To consider what bump-maps are good for … “how would you create a golf-ball?”

A golf-ball is, of course, a highly-deformed shape; full of lots of little dimples. But if you try to build the actual geometry of such a thing – you create an immensely complex set of polygons and “for what?” For the dimples in a friggin’ golf ball?

So what you do instead is to create the image, a flat picture, of this bumpy pattern and wrap it around a smooth sphere (a trivially simple geometry). Tell the renderer to use this information to make the light reflecting off the sphere look like it’s reflecting off a bumpy surface, using the image (the “bump map”) to tell it how to do so.

You’ll see a lot of places, in the CG world, where this “mapping” technique is used. For example, you can clothe a character by painting a picture of clothes and wrapping it around him. You can have bump-maps; shadow maps; even displacement-maps. What you are achieving is the effect of what would otherwise require complex geometry (and the laborious calculations to match!) without all that work.

It’s a weird world we work in… (right now at least) we build three-dimensional models to produce what is ultimately going to be a two-dimensional output. These mapping techniques work that fact to our mutual advantage: “if the arrangement of pixels on the final 2D image is the same, or almost the same, with this technique that is vastly easier for the computer to do, who’s to know?” You feel like David Copperfield sometimes; producing something that looks so real but is so false…

yup, all textures work with bumpmapping now… pretty good actually.

.andy

Can you used uvmaped textures?

You probably would, to get a golf-ball.

The word “texture,” in human parlance, is really a much more limited use of the word than the CG meaning. In the world of the computer, a texture can affect many variables: what a surface looks like; how it scatters light; bumpiness; the degree of transparency.

In the Map To… page of the texture buttons, I see a total of 13 variables that a texture can affect – in different amounts and in any combination.
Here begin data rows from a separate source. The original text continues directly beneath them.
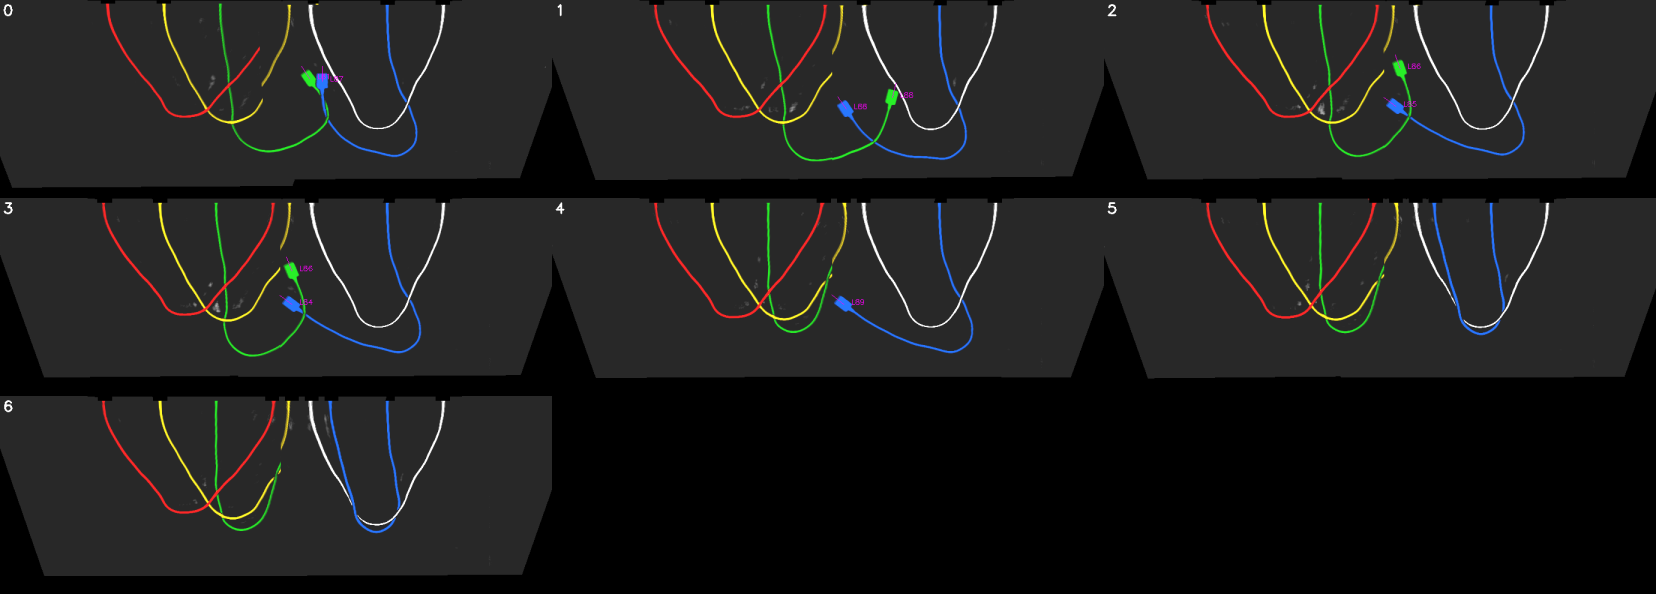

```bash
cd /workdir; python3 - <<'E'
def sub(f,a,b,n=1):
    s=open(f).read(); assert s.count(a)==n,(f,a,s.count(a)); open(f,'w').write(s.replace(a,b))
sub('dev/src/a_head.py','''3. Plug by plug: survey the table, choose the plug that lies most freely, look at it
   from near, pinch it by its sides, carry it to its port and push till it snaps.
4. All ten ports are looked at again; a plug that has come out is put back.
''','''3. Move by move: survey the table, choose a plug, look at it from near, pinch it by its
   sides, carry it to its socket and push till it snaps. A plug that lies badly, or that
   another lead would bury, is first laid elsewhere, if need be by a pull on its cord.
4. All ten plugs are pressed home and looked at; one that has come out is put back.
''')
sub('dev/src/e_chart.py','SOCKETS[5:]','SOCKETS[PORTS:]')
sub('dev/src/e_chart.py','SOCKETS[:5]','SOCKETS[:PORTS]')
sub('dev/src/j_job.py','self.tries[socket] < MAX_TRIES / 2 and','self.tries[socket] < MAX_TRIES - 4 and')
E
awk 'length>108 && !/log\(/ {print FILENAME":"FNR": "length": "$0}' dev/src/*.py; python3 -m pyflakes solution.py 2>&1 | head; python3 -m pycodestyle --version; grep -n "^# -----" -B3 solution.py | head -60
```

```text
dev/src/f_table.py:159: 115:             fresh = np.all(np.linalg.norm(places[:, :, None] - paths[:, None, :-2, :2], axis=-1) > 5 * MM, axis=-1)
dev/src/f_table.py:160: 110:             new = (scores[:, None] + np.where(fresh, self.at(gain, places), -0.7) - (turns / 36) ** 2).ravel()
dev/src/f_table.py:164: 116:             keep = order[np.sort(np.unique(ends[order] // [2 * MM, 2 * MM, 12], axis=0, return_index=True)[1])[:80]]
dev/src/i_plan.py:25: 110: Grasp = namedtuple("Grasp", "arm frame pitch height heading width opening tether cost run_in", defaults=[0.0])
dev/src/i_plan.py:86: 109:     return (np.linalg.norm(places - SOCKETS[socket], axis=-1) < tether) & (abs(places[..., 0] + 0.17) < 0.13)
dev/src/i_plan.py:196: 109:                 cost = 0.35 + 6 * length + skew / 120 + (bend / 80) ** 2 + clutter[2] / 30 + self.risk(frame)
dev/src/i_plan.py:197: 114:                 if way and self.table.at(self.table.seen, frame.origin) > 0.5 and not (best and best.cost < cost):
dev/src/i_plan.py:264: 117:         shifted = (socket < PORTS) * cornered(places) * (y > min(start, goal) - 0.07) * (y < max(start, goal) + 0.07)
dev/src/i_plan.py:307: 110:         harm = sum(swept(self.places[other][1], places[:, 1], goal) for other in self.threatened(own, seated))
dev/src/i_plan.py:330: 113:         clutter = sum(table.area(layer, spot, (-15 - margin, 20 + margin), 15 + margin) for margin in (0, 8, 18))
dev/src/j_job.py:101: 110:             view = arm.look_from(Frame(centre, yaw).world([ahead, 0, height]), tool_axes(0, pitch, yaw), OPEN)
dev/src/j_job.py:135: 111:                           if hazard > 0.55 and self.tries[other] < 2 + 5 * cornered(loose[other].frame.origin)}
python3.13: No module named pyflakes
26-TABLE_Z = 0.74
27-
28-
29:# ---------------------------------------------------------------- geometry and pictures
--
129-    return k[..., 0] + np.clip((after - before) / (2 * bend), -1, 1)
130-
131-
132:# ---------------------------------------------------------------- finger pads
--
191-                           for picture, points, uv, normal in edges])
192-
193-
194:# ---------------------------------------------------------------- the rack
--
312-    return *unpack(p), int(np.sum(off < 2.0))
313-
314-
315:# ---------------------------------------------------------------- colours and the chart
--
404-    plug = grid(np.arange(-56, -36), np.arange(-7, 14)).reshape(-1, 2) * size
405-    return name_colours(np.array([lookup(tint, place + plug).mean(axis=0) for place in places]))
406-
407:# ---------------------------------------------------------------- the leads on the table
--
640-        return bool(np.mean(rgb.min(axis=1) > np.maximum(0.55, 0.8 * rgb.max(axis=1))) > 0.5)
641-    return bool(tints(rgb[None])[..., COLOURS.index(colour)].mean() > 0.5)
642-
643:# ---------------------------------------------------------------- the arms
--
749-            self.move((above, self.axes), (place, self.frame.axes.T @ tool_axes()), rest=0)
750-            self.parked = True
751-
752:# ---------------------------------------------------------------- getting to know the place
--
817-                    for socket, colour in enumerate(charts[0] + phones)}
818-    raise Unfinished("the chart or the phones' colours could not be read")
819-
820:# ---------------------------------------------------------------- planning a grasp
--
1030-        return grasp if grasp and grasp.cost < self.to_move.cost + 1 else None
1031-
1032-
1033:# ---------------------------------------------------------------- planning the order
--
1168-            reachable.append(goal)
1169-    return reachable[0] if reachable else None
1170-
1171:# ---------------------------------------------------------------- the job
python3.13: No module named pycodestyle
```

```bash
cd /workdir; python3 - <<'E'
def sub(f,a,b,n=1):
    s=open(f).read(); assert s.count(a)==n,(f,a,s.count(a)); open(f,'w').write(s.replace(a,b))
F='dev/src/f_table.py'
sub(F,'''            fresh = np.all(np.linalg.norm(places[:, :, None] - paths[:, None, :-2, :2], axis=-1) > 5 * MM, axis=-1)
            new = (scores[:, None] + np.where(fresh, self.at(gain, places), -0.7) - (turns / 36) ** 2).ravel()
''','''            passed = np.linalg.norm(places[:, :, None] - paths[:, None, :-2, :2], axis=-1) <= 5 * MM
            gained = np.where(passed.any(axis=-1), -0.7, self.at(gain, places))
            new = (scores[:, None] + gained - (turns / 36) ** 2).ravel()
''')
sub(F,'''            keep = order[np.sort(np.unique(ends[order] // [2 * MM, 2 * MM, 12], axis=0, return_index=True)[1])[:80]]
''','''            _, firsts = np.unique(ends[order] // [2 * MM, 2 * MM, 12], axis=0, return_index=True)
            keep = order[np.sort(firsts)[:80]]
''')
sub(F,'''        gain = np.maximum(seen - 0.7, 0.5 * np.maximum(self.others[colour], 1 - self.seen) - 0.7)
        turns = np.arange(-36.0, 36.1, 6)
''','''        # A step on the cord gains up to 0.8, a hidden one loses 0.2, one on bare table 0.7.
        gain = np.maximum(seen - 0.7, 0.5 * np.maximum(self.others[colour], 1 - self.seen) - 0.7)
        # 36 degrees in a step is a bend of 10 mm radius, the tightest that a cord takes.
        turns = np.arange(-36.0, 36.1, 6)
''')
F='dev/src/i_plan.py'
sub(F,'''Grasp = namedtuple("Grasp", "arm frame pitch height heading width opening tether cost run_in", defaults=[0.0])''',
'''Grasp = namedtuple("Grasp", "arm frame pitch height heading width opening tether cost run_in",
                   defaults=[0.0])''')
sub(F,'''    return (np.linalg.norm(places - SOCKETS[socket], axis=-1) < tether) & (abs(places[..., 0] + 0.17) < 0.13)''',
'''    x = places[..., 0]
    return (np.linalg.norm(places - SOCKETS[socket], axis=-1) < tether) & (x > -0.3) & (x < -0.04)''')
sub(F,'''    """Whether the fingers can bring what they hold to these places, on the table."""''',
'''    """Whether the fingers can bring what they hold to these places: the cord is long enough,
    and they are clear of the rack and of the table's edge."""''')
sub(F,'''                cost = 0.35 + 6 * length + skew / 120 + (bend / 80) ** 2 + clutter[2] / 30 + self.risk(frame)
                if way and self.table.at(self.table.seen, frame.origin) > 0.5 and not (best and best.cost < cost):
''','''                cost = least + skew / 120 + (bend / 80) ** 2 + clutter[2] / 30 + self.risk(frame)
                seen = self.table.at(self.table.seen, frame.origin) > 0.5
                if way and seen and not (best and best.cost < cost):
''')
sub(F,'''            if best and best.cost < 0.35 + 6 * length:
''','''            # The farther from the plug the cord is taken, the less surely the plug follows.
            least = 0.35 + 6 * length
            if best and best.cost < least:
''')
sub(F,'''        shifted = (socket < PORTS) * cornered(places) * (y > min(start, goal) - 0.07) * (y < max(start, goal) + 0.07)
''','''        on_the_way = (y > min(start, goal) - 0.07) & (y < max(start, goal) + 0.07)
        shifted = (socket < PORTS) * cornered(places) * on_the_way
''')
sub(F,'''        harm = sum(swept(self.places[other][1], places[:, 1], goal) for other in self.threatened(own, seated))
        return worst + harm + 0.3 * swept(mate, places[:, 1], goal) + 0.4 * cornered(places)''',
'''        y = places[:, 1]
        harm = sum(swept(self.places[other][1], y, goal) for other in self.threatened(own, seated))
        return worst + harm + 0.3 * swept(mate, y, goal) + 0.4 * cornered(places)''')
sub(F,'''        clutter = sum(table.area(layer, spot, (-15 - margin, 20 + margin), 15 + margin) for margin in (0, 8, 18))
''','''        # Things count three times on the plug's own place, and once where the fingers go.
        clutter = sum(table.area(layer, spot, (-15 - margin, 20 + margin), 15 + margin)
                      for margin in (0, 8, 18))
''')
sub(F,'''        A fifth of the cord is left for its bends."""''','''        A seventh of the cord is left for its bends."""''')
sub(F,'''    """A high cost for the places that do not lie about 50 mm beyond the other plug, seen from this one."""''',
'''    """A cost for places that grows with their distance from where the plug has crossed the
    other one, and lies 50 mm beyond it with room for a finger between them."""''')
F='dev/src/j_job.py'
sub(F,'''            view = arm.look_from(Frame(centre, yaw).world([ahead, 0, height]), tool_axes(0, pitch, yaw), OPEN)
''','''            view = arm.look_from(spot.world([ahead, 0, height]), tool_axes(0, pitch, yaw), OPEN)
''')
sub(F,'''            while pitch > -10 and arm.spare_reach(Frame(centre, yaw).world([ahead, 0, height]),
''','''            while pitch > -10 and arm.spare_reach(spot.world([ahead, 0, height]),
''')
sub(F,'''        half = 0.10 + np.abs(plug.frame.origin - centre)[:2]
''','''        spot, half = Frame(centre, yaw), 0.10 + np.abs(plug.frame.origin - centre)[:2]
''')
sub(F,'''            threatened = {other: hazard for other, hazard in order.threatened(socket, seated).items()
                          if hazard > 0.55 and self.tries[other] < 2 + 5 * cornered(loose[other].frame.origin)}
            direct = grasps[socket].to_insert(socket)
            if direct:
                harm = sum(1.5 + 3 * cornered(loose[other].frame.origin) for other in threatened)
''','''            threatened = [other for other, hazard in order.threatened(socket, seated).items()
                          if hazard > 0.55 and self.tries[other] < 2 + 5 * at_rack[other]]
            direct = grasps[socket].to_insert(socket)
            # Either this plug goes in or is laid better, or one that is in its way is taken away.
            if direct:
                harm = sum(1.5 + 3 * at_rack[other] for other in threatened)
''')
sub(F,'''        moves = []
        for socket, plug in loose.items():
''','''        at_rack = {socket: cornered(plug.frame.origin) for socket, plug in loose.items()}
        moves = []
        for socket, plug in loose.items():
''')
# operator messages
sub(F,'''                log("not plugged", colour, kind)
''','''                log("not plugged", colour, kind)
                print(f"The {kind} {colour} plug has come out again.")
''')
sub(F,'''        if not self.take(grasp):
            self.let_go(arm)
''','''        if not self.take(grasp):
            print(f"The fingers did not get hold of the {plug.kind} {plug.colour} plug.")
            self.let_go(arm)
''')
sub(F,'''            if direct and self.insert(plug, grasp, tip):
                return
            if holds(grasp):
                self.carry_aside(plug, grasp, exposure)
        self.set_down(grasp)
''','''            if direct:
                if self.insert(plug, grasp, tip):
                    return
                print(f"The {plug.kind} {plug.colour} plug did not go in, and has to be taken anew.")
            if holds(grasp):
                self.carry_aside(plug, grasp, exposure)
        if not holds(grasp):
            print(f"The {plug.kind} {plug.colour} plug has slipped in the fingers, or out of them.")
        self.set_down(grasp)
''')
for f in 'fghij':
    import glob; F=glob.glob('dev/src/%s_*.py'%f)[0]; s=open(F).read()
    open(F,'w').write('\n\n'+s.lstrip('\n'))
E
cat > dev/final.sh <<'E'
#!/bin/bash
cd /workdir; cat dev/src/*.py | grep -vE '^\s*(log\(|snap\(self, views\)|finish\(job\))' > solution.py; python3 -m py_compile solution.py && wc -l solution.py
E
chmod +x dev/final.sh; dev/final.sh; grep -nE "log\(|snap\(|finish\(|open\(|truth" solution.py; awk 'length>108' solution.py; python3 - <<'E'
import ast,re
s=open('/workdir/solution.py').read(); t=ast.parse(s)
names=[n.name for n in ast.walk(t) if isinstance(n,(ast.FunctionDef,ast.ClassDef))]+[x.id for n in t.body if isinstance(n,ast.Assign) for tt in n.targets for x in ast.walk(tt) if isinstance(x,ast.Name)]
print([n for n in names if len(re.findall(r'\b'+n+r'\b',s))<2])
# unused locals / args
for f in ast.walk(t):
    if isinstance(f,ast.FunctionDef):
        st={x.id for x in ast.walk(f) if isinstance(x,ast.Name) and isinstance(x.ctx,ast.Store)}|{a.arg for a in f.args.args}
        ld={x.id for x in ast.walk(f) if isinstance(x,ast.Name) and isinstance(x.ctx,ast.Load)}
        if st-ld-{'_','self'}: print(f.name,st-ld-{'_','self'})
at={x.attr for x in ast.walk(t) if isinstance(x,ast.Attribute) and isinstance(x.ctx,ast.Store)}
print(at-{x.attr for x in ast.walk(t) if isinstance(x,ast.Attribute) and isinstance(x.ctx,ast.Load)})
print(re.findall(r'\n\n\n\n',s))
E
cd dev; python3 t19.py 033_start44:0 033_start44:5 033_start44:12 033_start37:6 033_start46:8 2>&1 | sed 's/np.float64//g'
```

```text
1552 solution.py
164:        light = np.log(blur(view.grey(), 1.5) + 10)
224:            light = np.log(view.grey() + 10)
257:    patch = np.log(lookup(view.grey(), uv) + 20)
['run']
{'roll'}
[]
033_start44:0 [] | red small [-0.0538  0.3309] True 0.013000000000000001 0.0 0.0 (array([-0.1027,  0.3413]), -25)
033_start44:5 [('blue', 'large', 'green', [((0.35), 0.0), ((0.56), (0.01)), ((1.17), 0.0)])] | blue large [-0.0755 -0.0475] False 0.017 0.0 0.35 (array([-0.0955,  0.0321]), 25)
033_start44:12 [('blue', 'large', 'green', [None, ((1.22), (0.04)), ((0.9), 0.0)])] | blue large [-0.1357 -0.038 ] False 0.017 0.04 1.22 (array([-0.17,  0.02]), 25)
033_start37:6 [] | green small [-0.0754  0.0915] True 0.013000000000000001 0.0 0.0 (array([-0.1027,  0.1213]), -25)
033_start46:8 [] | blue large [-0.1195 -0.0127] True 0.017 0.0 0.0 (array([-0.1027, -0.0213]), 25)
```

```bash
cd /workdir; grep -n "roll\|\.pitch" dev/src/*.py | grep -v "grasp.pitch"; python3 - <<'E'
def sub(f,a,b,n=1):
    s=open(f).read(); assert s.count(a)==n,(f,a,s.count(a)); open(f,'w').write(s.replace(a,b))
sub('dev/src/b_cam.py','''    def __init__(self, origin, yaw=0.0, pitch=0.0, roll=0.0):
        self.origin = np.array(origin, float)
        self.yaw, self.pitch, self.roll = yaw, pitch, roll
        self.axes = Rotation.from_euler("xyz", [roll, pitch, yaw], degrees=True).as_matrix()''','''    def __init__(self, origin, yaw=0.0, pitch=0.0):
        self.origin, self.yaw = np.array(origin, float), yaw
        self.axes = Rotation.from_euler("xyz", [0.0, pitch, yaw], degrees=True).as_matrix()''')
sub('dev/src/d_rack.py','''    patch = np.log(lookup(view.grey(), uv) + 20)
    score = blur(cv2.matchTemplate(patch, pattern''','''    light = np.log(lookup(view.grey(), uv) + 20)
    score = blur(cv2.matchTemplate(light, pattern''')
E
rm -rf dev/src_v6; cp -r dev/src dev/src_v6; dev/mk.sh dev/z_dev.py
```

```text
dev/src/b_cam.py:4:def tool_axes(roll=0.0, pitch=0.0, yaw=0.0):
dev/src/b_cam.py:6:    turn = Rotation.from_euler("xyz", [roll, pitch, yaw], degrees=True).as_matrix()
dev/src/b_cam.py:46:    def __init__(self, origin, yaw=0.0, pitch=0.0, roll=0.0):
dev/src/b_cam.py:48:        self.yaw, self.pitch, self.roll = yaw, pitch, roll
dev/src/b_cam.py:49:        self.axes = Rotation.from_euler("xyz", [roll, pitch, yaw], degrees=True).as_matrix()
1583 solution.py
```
How that texture gets there … now, basically it’s either a procedural-texture, computer generated like “Marble,” or it is mapped from an external image. In the case of golf, an image would be the logical choice. (Search for “golf ball” [all terms] on this site and you can see exactly how it’s done.)

You can also use a bump map to deform the mesh itself. This involves the DISPLACE SLIDER on the bottom of the MAP TO SETTINGS. You can use a bump map to make hight fields (terrain and yes the surface of a golf ball). As the deformation only moves in one direction no matter what primative your using it’s a bit more work for adding it to a sphere.

Recomends for this type of displacement.

  1. Many vertices as the displacement is moving the verticies present in the mesh it won’t add to them (perhaps it should in the future).

  2. The greyscale image is what is used. If you use a color image blender will convert the data to greyscale. This is both good and bad in that you need not create a greyscale image to map the bump but you may get unexpected results if you don’t. As it is based on the lightness or darkness of the image.

  3. Procedurals work reall good for this type but you can take an image convert it to greyscale and give a 2D image a 3D height field (psudo 3D model).

As for using Bumps in NOR mode. One thing to remember is that it’s an illusion not a physical deformation. If for instance you add a bump map to make the shutters on your modelled house look like they have depth the lessor the angle to the shutters from the camera the more you will notice it’s not 3D. It’s kinda like adding drop shadow in PSP or other 2D graphics software. You see the shadow but the closer you get to the plane of the object the less you see the shadow until it’s gone altogether.

So as long as your bump mapped surface doesn’t pertrude to far beyond the angle of incidence with the camera it will work quite well. The problem is that you are restricted to those angles with in that.

Ronson2k

In the Map To panel for the texture, choose UV - you’ll have to add the image as a usual texture as well as in face-select for this to work.